Happy May Day!
It's no mistake that my post is on Sunday, May 3rd. Today is the official May Day at my alma mater, Bryn Mawr College; it was always celebrated on the Sunday just before or after May 1st.
Bryn Mawr is a school steeped in traditions. The list is long, but they include Lantern Night (a a welcoming of the freshwomen into the academic community of Bryn Mawr; we get our lanterns with owls, BMC's mascot), Parade Night, Hell Week (it really did feel like hell; it can be yours, too, for the bargain tuition price of $30,000 per annum! But it is worth it; hell week has a twist, but keeping the secret is another tradition), Teas (parties), and the Senior Steps & Senior Row (walk on, up or down either, and tradition has it you will not graduate).

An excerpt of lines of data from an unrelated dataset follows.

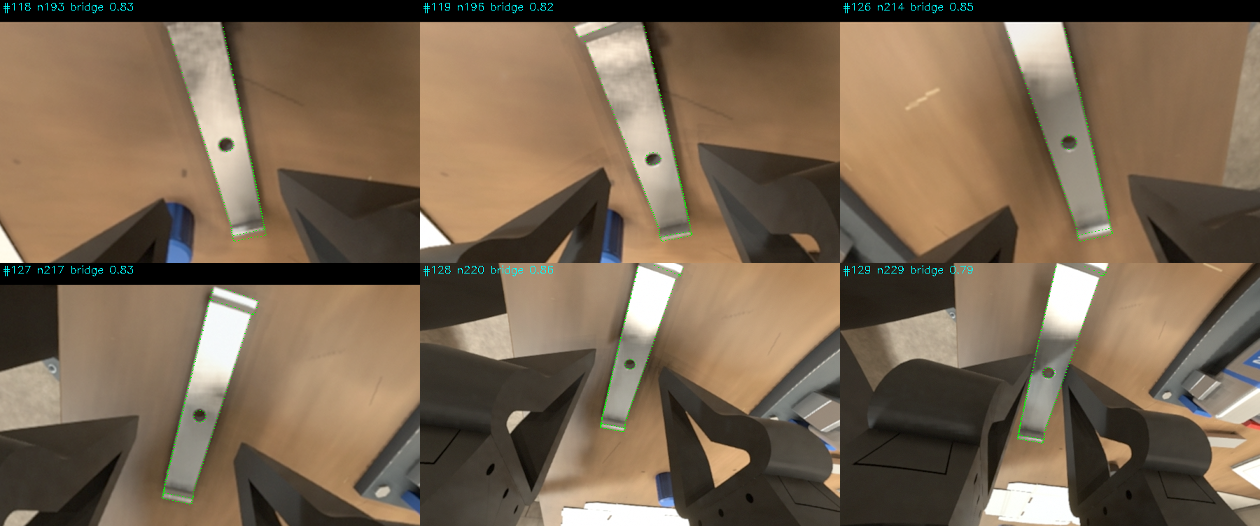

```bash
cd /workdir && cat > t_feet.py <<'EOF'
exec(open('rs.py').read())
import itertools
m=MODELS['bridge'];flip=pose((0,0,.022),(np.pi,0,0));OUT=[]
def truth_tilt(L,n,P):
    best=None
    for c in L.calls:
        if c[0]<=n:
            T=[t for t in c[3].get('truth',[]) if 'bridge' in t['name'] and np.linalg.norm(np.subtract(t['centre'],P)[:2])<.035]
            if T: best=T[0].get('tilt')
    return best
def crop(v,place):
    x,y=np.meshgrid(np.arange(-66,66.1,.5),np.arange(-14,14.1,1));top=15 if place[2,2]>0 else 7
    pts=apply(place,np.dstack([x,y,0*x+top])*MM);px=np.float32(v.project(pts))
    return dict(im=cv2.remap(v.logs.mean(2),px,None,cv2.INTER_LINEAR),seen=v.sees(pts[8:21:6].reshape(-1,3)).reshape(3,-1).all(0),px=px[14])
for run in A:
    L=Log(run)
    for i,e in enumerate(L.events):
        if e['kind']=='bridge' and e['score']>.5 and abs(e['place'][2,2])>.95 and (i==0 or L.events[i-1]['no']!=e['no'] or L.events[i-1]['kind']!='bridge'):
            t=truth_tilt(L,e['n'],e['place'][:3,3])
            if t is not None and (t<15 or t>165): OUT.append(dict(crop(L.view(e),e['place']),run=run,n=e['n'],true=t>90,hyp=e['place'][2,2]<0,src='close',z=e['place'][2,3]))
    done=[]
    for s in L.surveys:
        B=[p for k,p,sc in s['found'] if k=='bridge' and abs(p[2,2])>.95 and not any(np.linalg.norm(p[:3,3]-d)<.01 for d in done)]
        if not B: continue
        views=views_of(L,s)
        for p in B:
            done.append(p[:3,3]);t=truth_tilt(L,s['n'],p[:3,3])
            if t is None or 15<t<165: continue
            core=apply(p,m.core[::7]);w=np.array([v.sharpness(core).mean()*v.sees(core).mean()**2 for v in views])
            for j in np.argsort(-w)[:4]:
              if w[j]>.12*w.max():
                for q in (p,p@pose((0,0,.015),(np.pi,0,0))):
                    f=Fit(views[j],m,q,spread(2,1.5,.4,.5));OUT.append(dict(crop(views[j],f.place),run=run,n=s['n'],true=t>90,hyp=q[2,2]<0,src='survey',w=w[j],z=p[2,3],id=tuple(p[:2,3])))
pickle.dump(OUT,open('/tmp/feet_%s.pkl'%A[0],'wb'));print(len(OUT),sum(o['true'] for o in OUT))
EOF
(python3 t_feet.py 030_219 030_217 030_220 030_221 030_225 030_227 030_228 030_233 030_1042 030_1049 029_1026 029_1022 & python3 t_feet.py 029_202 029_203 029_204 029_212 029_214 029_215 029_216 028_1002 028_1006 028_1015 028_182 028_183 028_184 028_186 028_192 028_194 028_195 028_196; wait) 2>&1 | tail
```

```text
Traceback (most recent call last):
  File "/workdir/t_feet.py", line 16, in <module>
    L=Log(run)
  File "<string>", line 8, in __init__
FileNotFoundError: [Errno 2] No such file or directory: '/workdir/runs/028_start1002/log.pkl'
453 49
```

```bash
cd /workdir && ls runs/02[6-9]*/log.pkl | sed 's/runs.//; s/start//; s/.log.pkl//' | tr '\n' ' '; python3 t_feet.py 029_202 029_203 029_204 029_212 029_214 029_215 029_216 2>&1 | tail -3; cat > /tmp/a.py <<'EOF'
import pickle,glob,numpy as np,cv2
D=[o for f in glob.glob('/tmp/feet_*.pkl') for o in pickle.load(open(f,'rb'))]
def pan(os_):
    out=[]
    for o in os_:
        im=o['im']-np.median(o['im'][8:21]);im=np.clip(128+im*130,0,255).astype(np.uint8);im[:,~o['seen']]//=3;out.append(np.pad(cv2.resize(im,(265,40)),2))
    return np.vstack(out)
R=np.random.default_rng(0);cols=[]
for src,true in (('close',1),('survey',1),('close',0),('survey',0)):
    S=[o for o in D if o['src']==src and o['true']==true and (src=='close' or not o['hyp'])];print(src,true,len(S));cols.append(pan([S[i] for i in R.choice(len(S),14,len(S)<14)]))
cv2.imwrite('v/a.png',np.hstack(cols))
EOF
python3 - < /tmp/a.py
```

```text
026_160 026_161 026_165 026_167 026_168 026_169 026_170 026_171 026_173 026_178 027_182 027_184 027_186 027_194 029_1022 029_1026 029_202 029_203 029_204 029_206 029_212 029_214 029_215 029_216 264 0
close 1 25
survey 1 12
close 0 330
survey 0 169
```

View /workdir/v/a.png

But May Day was everyone's favorite, in part because it signals the end of the semester, but mostly because it is a day of dancing, partying, lolling on the grass with friends (no small deal at a school where Sundays are universally intense with study), and dancing around the Maypole:
I should add that the grandeur of the Maypole dancing is countered shortly afterward by an unofficial Mayhole dance, a wry feminist response to the traditional English fertility rite. It's a hoot.

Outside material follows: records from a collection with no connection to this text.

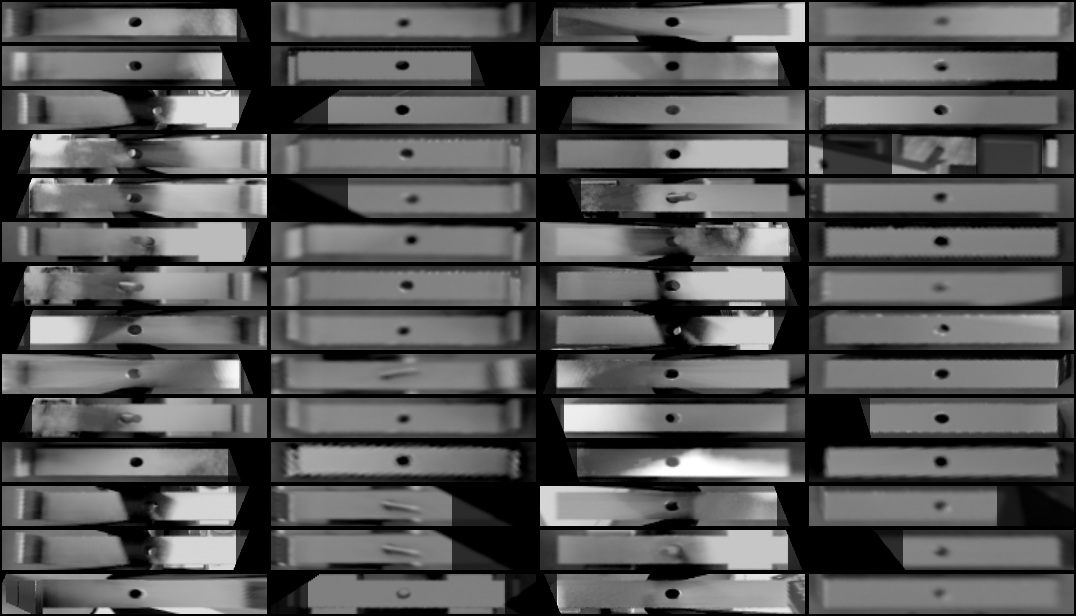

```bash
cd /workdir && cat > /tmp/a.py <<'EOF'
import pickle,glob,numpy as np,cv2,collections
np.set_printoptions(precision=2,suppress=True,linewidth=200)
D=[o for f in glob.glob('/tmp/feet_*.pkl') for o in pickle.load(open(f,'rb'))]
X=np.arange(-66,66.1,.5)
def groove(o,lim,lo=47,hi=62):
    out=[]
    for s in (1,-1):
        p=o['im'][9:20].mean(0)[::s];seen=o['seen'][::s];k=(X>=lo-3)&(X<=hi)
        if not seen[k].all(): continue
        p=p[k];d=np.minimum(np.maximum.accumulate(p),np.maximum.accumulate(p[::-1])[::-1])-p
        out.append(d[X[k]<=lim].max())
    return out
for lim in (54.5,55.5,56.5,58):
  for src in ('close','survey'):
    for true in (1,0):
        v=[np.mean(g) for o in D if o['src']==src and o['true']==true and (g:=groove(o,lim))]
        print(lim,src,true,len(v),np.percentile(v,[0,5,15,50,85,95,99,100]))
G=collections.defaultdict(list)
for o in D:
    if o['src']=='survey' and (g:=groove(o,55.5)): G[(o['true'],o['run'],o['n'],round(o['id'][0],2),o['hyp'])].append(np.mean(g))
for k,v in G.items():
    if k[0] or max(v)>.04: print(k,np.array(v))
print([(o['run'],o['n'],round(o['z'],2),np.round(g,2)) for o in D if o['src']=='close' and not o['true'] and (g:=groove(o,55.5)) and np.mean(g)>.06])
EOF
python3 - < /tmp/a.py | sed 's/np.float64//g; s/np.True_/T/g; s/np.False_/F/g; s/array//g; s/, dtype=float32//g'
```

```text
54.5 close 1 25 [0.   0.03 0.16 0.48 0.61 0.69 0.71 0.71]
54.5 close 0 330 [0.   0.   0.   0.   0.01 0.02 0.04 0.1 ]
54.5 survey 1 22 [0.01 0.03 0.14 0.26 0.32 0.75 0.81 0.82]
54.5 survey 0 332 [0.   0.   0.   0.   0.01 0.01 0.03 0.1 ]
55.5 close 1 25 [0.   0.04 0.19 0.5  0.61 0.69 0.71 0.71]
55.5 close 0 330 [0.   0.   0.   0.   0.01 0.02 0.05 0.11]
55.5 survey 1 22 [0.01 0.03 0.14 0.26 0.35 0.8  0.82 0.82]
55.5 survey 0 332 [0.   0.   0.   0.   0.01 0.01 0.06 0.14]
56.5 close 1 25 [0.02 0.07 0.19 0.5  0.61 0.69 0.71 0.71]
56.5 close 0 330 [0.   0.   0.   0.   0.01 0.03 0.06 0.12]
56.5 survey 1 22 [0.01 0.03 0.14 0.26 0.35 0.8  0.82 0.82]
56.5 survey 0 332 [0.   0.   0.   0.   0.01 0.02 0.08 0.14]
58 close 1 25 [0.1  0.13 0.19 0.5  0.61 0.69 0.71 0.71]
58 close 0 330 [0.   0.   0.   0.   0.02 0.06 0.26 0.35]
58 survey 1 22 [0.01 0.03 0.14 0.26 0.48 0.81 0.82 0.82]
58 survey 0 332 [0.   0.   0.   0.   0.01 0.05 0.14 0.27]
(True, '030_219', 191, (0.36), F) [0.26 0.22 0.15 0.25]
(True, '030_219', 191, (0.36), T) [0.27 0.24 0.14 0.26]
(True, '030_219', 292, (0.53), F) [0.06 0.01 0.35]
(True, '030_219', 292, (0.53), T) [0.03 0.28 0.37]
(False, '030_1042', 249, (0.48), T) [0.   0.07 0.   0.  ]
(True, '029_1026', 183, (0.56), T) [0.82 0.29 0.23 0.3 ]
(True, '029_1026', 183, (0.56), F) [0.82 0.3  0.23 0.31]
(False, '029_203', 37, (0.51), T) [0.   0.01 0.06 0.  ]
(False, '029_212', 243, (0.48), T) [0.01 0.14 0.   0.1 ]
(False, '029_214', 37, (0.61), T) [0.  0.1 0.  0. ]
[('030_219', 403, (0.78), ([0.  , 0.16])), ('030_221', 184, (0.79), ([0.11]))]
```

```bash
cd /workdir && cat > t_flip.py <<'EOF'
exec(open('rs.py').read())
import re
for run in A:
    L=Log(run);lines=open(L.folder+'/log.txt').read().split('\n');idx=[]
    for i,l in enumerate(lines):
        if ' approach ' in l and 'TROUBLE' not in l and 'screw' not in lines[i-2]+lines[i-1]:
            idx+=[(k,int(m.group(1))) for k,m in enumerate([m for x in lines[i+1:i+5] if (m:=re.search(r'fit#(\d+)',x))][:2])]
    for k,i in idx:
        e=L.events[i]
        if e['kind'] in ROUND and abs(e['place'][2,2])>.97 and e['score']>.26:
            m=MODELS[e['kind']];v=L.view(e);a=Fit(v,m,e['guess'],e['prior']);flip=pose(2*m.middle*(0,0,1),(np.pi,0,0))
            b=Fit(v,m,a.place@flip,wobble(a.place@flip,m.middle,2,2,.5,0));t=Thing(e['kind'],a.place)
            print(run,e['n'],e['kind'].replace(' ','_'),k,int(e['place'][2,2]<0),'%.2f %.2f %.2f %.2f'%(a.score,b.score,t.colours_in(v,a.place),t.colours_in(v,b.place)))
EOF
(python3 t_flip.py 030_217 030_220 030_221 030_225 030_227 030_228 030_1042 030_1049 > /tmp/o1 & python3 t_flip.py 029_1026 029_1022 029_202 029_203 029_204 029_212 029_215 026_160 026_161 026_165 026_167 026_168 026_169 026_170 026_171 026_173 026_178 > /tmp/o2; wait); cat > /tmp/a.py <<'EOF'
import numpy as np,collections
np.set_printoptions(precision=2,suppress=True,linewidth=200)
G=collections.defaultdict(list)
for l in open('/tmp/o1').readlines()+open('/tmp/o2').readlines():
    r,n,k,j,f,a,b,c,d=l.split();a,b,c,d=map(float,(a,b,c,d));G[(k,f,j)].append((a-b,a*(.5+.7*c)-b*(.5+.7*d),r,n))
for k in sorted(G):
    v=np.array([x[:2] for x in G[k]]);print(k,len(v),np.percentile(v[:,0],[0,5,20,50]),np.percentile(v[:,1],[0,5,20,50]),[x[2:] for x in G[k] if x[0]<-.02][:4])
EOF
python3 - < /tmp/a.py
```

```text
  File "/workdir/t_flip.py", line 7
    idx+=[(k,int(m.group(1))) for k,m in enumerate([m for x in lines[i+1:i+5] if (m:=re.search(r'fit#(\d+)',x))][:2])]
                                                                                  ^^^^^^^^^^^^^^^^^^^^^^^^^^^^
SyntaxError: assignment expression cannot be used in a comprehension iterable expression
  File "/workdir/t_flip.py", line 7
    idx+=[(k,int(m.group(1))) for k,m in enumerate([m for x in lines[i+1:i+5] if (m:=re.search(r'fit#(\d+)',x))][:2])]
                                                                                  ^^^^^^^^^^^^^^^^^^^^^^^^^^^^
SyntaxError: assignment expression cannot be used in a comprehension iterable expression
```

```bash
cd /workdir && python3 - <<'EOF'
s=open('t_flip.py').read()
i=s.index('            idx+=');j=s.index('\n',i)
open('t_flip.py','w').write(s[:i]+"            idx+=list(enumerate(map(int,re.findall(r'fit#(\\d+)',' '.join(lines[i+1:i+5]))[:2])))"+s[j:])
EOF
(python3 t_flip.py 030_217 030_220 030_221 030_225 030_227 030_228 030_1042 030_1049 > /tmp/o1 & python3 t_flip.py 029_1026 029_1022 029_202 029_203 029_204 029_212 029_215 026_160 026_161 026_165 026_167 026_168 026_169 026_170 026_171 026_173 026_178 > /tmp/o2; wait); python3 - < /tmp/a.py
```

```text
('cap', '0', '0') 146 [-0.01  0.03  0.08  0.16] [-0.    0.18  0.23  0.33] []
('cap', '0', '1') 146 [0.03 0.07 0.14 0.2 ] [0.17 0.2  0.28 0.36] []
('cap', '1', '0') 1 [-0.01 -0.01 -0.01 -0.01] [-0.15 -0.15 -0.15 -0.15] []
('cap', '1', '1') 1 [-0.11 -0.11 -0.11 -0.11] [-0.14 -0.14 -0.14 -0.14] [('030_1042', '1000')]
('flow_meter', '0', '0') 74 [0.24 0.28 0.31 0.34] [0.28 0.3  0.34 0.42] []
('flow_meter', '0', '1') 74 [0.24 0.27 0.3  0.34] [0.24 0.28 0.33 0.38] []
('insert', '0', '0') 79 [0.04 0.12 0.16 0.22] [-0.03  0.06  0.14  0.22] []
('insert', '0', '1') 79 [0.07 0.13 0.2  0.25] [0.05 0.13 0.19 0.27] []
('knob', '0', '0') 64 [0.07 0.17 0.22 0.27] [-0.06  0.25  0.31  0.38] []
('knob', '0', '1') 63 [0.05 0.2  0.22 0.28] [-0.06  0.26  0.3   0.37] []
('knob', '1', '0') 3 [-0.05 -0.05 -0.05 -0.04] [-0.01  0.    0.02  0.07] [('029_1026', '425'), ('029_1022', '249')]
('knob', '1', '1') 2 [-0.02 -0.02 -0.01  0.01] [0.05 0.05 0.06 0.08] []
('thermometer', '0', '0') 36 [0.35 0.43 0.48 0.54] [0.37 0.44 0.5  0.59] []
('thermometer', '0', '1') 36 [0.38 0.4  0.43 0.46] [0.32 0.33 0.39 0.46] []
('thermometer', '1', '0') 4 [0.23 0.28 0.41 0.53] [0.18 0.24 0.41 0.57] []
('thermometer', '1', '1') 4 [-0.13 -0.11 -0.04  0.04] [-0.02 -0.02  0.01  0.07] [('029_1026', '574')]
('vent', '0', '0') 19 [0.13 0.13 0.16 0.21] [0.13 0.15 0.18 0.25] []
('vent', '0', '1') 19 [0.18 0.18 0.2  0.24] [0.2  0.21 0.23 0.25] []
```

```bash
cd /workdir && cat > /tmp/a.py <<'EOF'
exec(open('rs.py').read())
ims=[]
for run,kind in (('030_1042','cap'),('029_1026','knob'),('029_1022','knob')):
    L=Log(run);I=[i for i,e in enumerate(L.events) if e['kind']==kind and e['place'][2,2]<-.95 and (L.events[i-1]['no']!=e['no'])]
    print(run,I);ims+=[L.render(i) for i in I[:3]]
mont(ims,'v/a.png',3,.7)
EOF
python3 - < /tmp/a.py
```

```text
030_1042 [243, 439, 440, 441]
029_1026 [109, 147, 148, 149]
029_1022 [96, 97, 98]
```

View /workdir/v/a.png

Then there's the food. Bryn Mawr was unlike other colleges in that the cafeteria food was consistently good, and very often great. Rather than one enormous cafeteria, Bryn Mawr has multiple dining halls, and much of the food was made in-house (instead of being purchased en masse from Sysco). We had special dinners throughout the year, but May Day was the big blowout, beginning at dawn with strawberries and cream, followed by more strawberries and cream, and more strawberries and cream. Plenty of other delectables played accompaniment, but none surpassed the simple joy of the strawberries and cream.
It's been more than a few years since I've marked the day in any way, but after seeing a clip of maypole dances on CNN on the 1st, I picked up a packet of strawberries for Sunday breakfast.
Since I am loathe to miss my morning yogurt, and because (often to Kevin's chagrin, I like to mess with classics), I put a twist on my May Day memory: Greek yogurt whisked with honey and cardamon, topped with a no-cook blender coulis of strawberries and honey.
Oh me oh my; this is exemplary of a recipe that is greater than the sum of its parts. I'm already making plans to serve this to guests, it's that good. Happy May Day.
Cardamom-Honey Yogurt with Strawberry Coulis
2 cups nonfat yogurt (regular or Greek-style)
4 tablespoons honey, divided use
1/2 teaspoon ground cardamom
1 and 1/2 cups strawberries, hulled
Whisk the yogurt, 3 tablespoons of the honey, and cardamom in a medium bowl until blended. Divide yogurt between two short glasses.
Puree the strawberries and remaining tablespoon honey in a blender until smooth. Divide over the yogurt. Serve immediately, or chill until ready to serve. Makes 2 servings.